Dans un contexte économique mondial incertain, les licenciements massifs chez les géants technologiques ne sont plus une exception. En Afrique aussi, le secteur tech commence à ressentir ces secousses. Branch, la fintech spécialisée dans le prêt digital et soutenue par Visa, vient d’annoncer des réductions d’effectifs au Kenya et au Nigeria. Une décision surprenante alors que l’entreprise affiche des résultats financiers solides.
Des licenciements brutaux malgré la rentabilité
En avril 2026, Branch a informé un nombre non précisé d’employés de leur licenciement lors d’une réunion globale. Les concernés ont perdu immédiatement l’accès à leurs systèmes internes, signe d’une décision rapide et sans doute difficile. Cette vague de licenciements s’inscrit dans une tendance plus large : Zap Africa, Kuda et Quidax ont également réduit leurs effectifs ces derniers mois.
Ce qui intrigue particulièrement, c’est que Branch affirme ne pas être en difficulté financière. L’entreprise a réalisé un profit global d’environ 30 millions de dollars en 2025, avec des filiales kenyanes et nigérianes rentables. Les licenciements semblent donc motivés par des raisons opérationnelles plutôt que financières.
Une logique de rentabilité accrue
Les investisseurs africains exigent désormais une croissance efficace, sans gaspillage de liquidités. Branch suit cette tendance en optimisant ses coûts. Les employés licenciés ont reçu des indemnités couvrant plusieurs mois de salaire ainsi qu’une prolongation de leur couverture santé.
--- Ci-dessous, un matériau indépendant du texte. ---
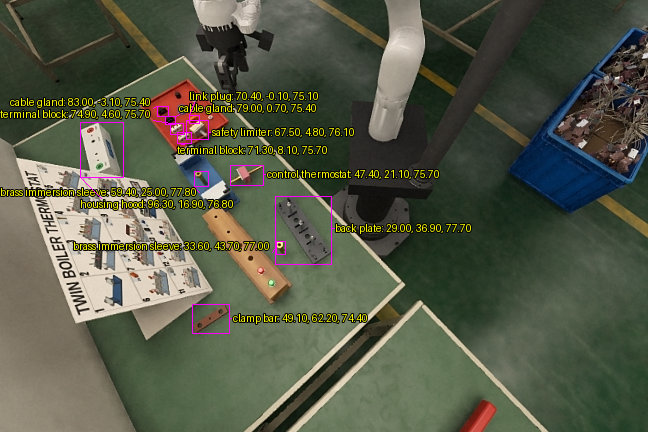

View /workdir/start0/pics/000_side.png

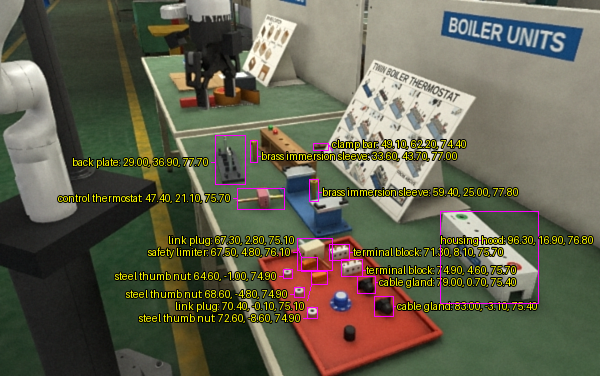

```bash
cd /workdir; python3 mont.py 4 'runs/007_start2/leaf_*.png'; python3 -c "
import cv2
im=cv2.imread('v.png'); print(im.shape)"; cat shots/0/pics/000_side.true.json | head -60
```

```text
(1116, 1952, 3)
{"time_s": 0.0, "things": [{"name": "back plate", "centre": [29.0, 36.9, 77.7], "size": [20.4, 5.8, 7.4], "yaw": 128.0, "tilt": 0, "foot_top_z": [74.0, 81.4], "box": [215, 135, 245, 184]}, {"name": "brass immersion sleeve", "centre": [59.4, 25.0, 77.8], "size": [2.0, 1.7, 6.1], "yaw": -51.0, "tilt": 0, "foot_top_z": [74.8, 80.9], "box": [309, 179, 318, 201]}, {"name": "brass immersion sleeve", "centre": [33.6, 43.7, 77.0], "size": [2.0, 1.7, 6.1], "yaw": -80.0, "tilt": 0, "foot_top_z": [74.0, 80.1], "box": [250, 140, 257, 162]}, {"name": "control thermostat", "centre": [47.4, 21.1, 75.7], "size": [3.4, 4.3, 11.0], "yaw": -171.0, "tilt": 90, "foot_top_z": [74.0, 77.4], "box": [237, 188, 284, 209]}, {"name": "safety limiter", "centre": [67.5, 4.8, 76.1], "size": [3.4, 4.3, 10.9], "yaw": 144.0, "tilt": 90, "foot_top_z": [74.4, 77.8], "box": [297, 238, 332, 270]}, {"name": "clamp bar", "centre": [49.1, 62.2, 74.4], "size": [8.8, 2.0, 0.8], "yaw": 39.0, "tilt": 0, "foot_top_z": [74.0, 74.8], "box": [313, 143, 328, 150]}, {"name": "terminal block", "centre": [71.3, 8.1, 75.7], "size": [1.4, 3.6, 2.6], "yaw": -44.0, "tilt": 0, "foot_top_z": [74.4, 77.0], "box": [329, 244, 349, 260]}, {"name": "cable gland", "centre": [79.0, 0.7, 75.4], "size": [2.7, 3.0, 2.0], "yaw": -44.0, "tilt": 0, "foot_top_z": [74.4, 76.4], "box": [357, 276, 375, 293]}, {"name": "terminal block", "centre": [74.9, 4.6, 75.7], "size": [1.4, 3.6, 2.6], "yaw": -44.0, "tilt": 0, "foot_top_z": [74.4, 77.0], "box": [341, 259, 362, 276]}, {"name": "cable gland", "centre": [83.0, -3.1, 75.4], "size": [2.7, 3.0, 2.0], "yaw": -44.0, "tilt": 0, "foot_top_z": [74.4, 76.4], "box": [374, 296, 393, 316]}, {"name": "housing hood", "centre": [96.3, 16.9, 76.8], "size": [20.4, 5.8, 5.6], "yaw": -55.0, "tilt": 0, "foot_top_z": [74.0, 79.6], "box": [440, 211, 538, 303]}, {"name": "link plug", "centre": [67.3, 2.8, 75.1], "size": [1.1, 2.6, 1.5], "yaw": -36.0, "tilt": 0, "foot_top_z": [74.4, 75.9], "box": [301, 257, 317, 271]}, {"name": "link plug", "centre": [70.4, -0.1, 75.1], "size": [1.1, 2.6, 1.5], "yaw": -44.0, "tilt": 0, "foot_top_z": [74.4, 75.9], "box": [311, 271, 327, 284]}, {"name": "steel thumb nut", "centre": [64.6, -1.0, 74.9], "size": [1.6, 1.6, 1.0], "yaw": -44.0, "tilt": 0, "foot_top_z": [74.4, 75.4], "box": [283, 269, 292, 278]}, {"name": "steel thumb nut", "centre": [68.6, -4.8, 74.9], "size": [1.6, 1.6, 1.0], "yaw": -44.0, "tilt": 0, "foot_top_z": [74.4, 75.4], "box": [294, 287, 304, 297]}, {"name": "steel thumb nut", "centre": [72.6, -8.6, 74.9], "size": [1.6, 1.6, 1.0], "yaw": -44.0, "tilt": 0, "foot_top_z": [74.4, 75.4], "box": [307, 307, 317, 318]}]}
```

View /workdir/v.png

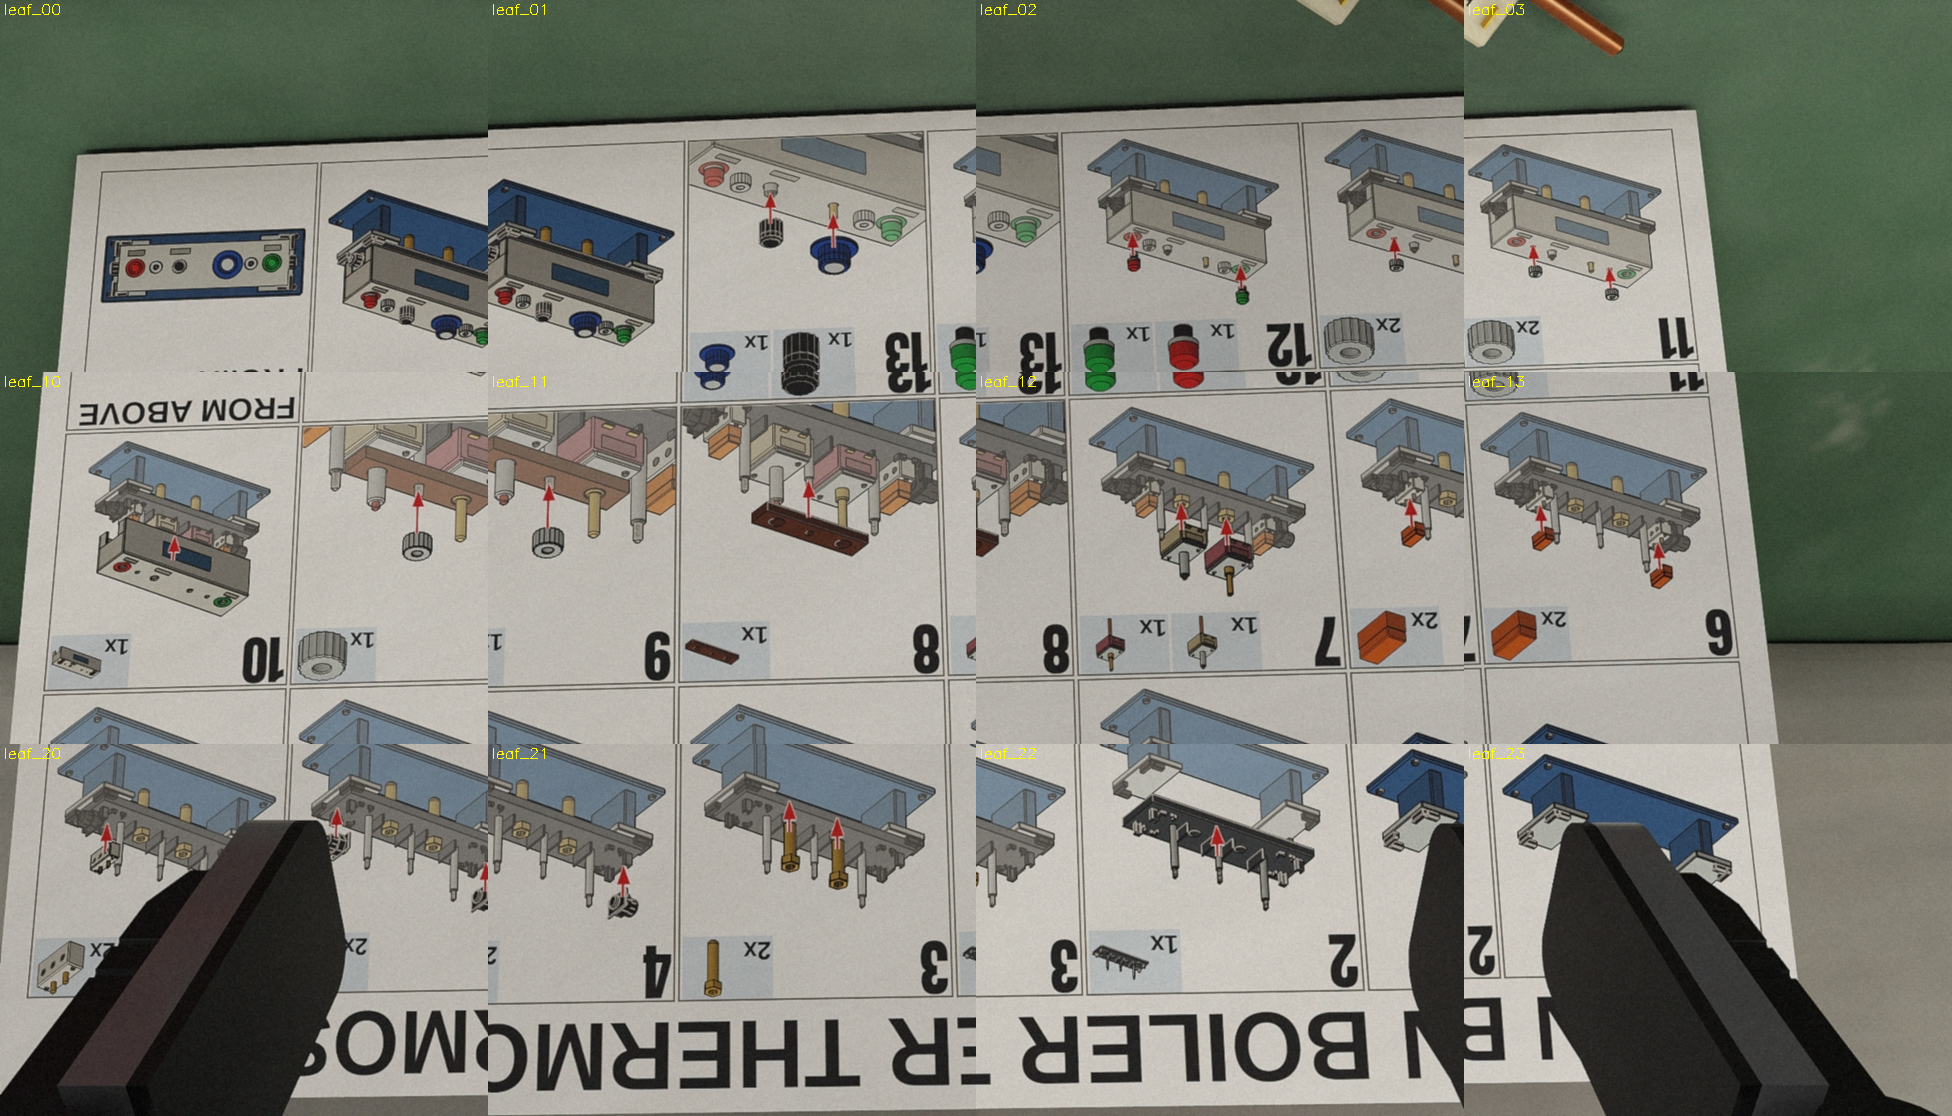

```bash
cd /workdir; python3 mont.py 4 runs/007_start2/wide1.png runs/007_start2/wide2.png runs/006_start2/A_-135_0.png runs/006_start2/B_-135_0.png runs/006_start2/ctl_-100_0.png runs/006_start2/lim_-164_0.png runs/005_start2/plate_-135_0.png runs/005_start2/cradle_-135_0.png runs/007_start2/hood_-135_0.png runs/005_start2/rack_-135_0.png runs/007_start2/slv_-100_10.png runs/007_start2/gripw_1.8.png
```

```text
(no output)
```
Cette décision rappelle que, même dans des entreprises en bonne santé financière, les emplois ne sont plus garantis. La tech africaine entre dans une ère de rationalisation où la rentabilité pure ne suffit plus.
Investec vise l’Europe avec une licence irlandaise
Pendant ce temps, en Afrique du Sud, Investec, la cinquième plus grande banque commerciale par actifs, prépare son expansion européenne. La banque a déposé une demande de licence bancaire en Irlande, un mouvement stratégique post-Brexit.
L’Irlande, avec son cadre réglementaire établi et sa main-d’œuvre anglophone, est devenue un hub financier pour les institutions cherchant à accéder au marché européen. Investec, déjà présent à Dublin depuis 2012 via l’acquisition de NCB Stockbrokers, compte servir plus agressivement les clients corporatifs et fortunés en Europe.
Fani Titi, le PDG d’Investec, a indiqué à Bloomberg que la licence devrait être obtenue avant fin 2026. Cette expansion s’inscrit dans une stratégie plus large de transformation en banque universelle au Royaume-Uni.
Conclusion : un secteur tech africain en mutation
Les licenciements chez Branch et l’expansion d’Investec illustrent deux réalités du secteur tech africain. D’un côté, les startups doivent constamment optimiser leurs structures pour répondre aux attentes des investisseurs. De l’autre, les institutions financières traditionnelles cherchent à étendre leur influence sur des marchés plus larges.
Dans un environnement économique de plus en plus compétitif, la capacité à s’adapter rapidement devient un atout majeur. Les entreprises qui sauront concilier rentabilité et innovation seront celles qui prospéreront dans les années à venir.